(☼01/10/1909, em Santa Maria, RS, † 01/12/1996 no Rio de Janeiro, RJ)
Anotações sobre o tempo de viver
Há o tempo de semear e o tempo de colher: isto Elisa aprendera muito cedo, vendo e ouvindo as coisas da Estância. Não da sua estância, naturalmente, que de seu nunca tivera mais do que a diminuta varanda do apartamento fabricado em série para os inumeráveis contribuintes de Institutos. Lembrava-se, com mais ternura que saudade, dos grandes quintais das várias casas em que alimentara seus sonhos de grande cidade.
E agora, na penumbra precoce. Observando os reflexos do sol através dos sujos blocos de cimento armado que se interpunham entre ela e o horizonte sonhado, imaginava o pampa longínquo e a frase aprendida na infância martelava-lhe as têmporas. Porque a frase lhe trazia a memória da estância que não chegara a conhecer? A estância onde sua mãe traçara um destino de disco voador sem astronauta.
Quando Elisa nasceu, seu avô já havia morrido e, com ele, toda a glória da família. Ficara a lenda do latifundiário que tudo perdera, inclusive a vida, por culpa de sua alma de libertador, incapaz…[1]
A volta
Aqui estou eu, neste anoitecer de 1º de janeiro de 1979, dez anos após o maior desmoronamento desta minha vida[2], tão beneficiada por quedas, trambolhões e rolar de ladeiras e morros, já que montanhas altas nunca me foi dado escalar. Estou um tanto zonza, quase apatetada, e as ideias se aglomeram em minha cabeça, transformando-a, mais uma vez, em um fantástico liquidificador, onde bailam ingredientes impossíveis de misturar, tais como a compreensão, a angústia, a dúvida, o medo, a descrença e a esperança.
[1] Este texto inacabado sobre Elisa, personagem certamente fictício, contém referências à História de Luiza. Provavelmente é uma tentativa de conseguir contar sua vida e seus pensamentos utilizando-se de uma protagonista ficcional. O avô latifundiário com espírito libertador foi o Coronel Luiz Gonzaga de Azevedo (☼19-08-1854 em Cruz Alta, RS, e †07-09-1909 em Tupanciretã), primeiro Intendente (Prefeito) eleito de Vila Rica (logo depois renomeada como Júlio de Castilhos), município onde fica a Estância Vista Alegre, que pertencera ao bisavô materno de Luiza, o farroupilha Serafim Corrêa de Barros, O Bravo, e onde sua avó, Francisca Corrêa de Azevedo, e sua mãe, Gonçalina Corrêa de Azevedo, cresceram. A estância, referência nostálgica de minha mãe, já não era da família quando ela nasceu. Mas essa é História para ser contada em outra hora e talvez por outra pessoa, mais informada que eu.

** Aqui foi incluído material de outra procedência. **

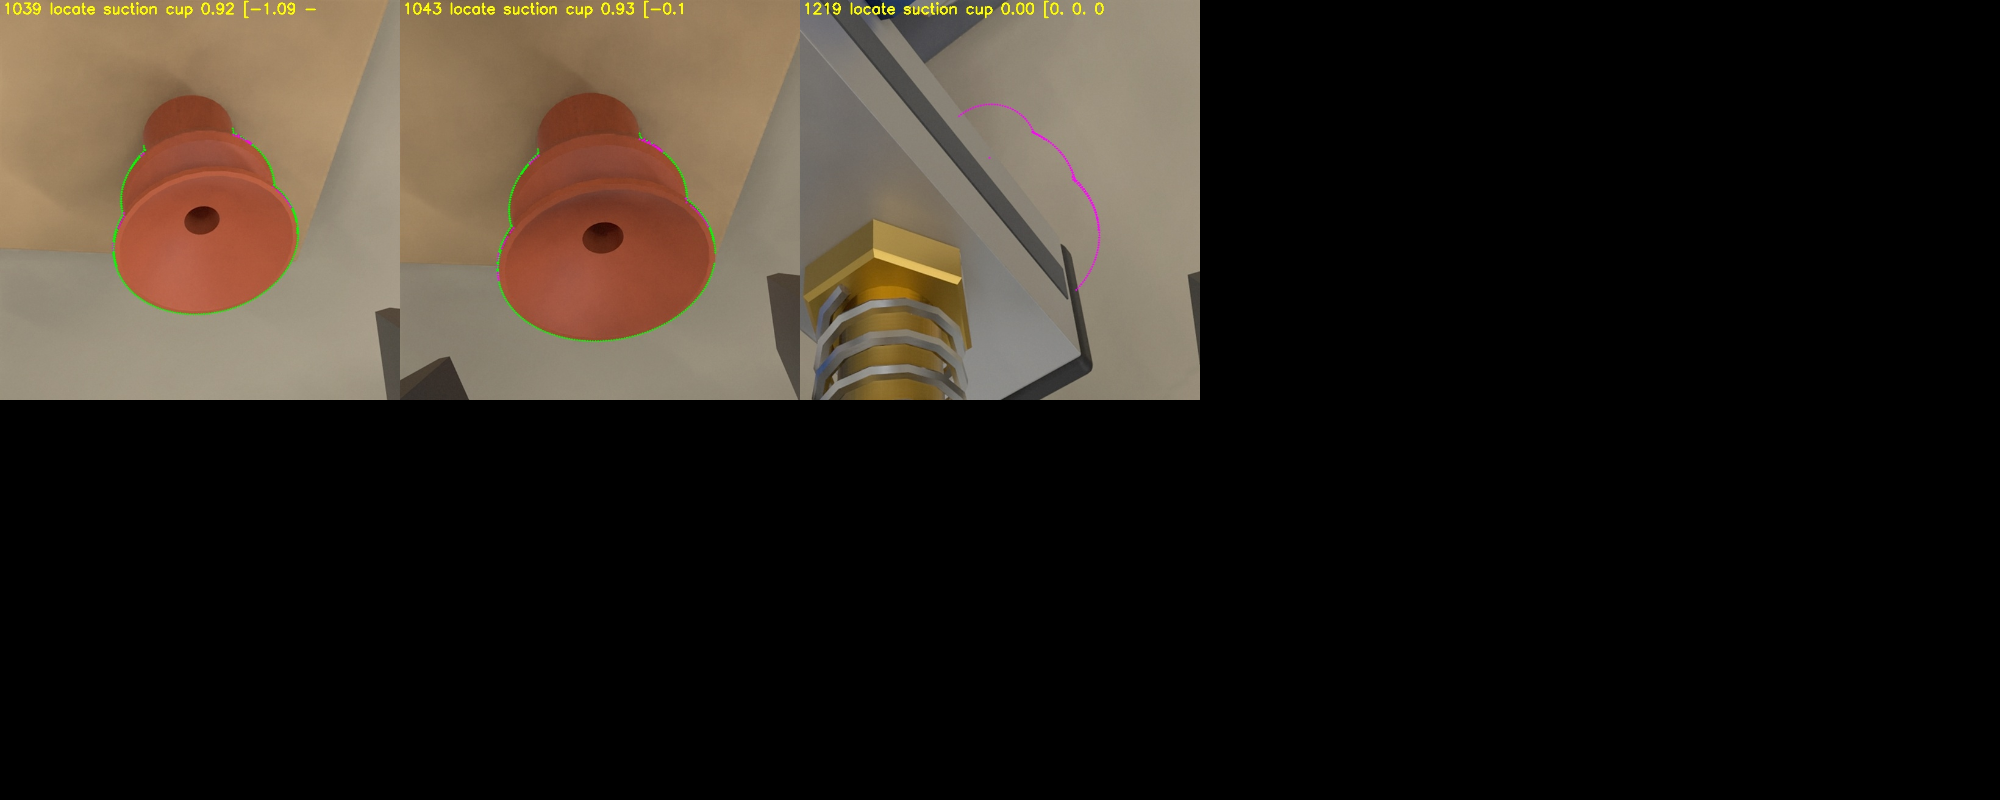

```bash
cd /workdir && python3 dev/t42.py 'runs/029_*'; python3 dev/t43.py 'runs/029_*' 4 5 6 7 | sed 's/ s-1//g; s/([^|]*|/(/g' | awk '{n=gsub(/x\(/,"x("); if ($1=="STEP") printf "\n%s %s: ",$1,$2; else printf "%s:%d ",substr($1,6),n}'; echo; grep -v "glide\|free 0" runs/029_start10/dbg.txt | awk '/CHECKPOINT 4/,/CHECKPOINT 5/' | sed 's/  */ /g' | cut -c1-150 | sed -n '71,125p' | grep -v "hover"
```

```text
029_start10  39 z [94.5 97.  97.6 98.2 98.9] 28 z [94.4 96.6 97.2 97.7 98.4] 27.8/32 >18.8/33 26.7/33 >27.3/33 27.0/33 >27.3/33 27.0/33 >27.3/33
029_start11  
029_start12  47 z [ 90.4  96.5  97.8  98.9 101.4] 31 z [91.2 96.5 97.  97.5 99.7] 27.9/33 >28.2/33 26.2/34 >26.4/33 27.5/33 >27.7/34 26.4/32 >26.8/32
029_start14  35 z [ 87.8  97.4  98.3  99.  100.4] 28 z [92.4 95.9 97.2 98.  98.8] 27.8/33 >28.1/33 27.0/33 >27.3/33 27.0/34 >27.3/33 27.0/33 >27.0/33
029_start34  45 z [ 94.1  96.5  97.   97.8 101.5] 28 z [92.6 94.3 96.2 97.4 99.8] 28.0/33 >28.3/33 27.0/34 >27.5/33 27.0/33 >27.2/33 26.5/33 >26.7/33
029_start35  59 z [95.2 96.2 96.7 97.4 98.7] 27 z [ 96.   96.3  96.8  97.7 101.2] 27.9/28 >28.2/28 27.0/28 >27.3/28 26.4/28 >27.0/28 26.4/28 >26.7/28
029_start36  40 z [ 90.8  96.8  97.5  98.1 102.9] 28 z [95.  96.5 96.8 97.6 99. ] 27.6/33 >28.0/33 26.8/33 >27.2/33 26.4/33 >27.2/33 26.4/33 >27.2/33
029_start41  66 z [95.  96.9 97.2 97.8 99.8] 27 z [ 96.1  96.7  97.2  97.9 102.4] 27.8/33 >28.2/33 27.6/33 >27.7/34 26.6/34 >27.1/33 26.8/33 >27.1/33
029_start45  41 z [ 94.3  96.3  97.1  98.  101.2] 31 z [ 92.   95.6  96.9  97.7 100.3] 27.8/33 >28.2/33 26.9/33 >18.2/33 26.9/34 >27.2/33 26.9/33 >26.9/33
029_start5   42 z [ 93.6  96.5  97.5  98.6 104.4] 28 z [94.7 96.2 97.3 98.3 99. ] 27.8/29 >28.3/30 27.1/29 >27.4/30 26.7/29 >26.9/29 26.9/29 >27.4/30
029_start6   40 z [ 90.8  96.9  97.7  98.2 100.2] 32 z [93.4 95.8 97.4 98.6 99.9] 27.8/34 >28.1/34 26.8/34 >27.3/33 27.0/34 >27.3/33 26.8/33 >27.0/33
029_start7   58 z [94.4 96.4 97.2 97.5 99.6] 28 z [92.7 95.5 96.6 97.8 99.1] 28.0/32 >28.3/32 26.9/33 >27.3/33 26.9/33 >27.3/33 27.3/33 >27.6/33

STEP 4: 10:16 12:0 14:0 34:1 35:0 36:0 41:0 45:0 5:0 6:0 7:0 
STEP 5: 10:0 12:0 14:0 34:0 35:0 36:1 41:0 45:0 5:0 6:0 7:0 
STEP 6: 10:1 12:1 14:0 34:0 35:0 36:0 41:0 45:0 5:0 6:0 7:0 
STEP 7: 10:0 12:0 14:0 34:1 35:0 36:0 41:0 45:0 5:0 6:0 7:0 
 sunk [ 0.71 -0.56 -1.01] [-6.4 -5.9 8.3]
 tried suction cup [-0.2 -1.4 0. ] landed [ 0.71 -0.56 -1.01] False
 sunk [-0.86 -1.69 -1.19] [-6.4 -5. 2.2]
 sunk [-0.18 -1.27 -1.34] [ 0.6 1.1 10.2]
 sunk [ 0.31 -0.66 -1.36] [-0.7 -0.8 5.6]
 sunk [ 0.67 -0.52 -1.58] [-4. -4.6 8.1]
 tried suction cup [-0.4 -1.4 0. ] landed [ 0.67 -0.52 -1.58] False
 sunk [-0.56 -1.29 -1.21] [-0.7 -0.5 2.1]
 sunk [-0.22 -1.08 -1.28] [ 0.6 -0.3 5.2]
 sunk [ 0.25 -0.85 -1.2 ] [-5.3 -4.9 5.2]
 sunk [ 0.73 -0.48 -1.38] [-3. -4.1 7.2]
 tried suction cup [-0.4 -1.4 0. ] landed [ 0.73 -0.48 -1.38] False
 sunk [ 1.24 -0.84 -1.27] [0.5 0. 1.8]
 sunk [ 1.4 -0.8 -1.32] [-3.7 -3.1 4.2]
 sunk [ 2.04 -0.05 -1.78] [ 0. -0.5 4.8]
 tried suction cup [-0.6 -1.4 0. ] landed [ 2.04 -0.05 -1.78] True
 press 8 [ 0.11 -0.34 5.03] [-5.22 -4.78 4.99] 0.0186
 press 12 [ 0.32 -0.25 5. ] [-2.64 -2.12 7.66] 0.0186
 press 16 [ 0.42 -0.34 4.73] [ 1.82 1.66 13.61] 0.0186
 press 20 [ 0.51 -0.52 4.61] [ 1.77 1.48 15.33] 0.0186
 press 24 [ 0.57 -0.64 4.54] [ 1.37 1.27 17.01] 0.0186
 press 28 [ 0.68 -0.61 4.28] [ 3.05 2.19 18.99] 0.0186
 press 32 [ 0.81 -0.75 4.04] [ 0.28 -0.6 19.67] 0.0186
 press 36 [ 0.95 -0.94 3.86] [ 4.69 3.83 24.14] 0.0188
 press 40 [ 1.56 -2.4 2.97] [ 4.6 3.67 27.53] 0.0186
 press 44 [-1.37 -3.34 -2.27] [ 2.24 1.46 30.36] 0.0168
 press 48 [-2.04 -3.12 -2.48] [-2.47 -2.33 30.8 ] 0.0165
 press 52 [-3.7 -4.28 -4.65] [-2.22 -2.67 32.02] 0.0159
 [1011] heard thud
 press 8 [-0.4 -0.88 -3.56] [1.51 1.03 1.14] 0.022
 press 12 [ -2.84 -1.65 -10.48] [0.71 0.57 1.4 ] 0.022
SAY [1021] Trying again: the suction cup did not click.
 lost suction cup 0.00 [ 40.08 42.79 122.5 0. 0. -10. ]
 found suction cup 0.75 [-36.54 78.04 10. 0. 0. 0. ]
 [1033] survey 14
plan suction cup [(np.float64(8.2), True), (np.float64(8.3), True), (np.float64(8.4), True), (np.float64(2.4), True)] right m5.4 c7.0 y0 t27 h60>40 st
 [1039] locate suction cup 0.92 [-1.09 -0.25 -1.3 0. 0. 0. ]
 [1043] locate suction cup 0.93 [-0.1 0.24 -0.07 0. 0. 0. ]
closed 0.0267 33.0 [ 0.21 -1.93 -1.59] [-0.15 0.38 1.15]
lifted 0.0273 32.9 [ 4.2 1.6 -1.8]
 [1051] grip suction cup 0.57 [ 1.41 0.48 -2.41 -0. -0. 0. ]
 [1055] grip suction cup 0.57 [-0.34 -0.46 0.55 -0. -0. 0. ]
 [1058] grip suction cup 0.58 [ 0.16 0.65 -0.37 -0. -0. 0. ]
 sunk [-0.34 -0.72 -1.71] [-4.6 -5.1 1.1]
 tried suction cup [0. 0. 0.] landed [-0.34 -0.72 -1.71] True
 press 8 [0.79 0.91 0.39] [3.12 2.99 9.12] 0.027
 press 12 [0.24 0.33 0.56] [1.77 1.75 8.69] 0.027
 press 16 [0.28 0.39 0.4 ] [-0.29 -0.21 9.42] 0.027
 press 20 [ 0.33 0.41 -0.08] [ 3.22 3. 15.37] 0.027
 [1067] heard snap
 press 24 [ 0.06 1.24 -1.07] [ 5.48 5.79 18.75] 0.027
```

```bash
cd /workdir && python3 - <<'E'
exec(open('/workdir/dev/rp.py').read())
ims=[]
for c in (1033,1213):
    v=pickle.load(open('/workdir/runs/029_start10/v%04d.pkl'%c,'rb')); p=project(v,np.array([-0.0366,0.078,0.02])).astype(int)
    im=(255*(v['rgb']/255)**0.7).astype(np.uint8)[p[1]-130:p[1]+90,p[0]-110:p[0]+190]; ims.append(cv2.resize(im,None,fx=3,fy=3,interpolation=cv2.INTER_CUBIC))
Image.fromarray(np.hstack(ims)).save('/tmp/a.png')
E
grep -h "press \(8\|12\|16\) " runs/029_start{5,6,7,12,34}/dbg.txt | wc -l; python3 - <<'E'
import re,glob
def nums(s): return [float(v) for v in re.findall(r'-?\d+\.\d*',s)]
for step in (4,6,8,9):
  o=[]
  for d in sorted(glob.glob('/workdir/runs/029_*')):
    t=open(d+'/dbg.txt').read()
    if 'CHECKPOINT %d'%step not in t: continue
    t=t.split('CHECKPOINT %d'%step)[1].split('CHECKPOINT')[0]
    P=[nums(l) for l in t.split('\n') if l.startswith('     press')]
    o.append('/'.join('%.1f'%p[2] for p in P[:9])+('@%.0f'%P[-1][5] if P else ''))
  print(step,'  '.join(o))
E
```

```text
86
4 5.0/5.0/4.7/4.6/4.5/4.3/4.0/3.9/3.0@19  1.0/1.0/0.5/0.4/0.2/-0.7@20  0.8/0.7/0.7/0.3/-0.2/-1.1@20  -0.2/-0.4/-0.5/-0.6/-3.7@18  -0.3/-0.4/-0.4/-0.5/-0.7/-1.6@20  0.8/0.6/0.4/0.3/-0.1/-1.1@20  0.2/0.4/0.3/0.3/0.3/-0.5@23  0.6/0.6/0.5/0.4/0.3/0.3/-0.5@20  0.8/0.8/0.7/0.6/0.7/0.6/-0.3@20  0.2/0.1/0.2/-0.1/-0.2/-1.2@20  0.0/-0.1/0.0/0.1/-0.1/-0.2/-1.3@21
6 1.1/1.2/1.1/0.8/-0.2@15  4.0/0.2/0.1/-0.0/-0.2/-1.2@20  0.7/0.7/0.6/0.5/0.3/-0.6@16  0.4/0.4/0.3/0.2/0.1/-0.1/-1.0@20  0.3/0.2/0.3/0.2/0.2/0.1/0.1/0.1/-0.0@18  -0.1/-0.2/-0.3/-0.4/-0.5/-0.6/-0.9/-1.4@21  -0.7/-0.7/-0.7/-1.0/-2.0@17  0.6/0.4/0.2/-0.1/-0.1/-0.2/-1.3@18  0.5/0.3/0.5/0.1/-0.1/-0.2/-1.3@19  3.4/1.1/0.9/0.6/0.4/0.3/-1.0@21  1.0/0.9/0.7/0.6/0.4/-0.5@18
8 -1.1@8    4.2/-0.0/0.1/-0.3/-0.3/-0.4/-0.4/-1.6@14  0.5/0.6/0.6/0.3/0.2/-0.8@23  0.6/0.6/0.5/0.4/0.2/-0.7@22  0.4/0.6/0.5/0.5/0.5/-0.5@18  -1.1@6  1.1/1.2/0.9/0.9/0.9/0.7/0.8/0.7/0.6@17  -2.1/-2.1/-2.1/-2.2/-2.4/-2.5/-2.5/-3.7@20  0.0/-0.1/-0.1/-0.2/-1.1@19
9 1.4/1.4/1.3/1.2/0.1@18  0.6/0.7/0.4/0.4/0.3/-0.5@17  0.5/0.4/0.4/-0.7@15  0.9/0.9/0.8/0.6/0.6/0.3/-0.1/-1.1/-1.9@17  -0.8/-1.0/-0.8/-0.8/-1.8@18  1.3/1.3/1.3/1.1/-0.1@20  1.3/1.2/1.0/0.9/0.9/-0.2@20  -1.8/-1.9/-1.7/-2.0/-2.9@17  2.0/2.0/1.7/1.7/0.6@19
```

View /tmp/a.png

[2] No dia 19 de novembro de 1969, fugindo do Exército, que me procurava por atividades políticas, entrei na clandestinidade. No dia seguinte, meu irmão, Sergio Sanz, foi preso em meu lugar, sendo levado para o Quartel da Polícia do Exército. Aí, para Luiza, começou um pesadelo que lhe traria à memória tudo que passara na Ditadura de Getúlio Vargas com a prisão de seu irmão, o jornalista Barreto Leite Filho, consequência da apreensão do arquivo de Luiz Carlos Prestes. Quando fez esta anotação, Luiza, ativa no Comitê Brasileiro de Anistia, estava sob a tensão da possível aprovação da Lei que permitiria a volta ao Brasil de numerosos banidos e exilados, entre eles eu, minha companheira Maria Odila Rangel e nosso filho João Luiz Rangel Sanz, o Joca Sanz., o que aconteceu em agosto daquele ano.